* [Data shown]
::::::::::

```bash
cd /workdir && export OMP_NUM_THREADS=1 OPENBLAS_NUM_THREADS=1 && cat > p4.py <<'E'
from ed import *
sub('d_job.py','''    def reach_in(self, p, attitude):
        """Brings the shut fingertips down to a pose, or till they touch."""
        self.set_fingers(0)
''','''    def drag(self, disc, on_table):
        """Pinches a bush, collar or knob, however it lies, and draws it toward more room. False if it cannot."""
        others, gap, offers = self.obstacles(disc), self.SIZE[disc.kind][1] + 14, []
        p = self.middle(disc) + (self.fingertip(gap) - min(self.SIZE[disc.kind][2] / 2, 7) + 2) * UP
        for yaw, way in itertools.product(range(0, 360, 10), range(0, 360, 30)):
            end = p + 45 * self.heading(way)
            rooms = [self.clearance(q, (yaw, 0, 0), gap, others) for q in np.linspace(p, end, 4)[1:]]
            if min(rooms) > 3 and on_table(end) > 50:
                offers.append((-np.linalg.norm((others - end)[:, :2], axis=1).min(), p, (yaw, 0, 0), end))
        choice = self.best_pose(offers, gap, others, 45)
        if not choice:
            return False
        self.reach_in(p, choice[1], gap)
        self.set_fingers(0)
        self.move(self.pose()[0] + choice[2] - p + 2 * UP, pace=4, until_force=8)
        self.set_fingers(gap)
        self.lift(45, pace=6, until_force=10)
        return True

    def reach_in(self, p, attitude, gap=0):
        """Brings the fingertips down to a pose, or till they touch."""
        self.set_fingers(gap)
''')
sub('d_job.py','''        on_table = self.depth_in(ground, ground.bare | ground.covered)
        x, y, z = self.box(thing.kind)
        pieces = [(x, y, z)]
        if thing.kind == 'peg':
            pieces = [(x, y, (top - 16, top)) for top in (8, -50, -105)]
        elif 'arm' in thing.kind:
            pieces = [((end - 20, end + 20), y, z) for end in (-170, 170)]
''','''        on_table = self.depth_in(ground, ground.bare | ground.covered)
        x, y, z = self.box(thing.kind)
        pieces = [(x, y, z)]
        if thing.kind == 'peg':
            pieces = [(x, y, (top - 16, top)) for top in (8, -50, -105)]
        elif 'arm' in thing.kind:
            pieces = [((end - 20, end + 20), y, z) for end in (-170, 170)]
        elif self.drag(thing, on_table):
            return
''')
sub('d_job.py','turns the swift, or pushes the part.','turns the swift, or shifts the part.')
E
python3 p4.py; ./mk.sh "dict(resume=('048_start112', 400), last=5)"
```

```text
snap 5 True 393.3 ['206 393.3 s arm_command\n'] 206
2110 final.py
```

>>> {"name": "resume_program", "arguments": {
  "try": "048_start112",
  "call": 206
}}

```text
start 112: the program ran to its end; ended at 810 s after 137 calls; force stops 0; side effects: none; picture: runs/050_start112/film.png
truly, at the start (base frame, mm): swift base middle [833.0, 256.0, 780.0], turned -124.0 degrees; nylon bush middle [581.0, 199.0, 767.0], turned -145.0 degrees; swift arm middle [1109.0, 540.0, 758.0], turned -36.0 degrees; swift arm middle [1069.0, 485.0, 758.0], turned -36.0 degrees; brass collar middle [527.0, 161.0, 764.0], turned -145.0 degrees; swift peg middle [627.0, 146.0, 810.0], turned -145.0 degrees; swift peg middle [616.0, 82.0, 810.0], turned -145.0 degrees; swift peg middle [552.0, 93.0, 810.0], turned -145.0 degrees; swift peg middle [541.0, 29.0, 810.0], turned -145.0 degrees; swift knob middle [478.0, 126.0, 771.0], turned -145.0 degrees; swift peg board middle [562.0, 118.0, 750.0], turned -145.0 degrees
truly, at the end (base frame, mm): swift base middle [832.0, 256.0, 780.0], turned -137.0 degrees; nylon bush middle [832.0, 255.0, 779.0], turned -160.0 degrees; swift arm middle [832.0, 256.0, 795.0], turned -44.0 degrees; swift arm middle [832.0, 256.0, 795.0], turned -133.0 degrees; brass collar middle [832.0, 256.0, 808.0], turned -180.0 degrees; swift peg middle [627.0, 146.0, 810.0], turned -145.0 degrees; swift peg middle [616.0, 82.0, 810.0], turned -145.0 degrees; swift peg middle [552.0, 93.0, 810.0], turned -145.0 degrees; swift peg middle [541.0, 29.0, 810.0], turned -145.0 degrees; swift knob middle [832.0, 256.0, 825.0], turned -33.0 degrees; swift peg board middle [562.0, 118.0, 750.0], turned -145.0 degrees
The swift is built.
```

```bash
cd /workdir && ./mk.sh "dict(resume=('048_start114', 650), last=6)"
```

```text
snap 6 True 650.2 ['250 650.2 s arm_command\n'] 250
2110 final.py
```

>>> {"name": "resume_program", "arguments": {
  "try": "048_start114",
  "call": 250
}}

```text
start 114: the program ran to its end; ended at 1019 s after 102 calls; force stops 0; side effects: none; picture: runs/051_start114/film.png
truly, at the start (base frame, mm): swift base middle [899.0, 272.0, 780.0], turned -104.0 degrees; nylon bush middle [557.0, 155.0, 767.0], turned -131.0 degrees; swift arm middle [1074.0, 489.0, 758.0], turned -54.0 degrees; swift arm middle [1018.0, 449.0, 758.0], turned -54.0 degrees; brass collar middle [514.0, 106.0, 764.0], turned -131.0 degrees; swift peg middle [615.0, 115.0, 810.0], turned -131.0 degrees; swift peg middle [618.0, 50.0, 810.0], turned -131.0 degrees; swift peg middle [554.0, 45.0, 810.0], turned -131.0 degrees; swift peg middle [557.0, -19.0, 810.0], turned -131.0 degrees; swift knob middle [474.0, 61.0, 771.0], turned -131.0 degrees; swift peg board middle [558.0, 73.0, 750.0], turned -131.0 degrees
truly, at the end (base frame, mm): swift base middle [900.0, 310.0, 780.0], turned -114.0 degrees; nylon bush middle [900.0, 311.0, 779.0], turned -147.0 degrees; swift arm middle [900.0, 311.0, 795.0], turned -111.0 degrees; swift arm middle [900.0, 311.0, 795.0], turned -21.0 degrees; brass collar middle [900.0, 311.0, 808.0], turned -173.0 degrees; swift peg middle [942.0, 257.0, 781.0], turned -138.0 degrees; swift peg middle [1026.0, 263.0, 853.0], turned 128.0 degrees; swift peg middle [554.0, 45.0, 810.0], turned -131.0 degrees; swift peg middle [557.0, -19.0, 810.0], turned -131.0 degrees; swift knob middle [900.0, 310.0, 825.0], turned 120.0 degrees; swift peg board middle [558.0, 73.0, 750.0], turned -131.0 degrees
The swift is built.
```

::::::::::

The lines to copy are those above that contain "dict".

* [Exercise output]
python3 p4.py; ./mk.sh "dict(resume=('048_start112', 400), last=5)"
cd /workdir && ./mk.sh "dict(resume=('048_start114', 650), last=6)"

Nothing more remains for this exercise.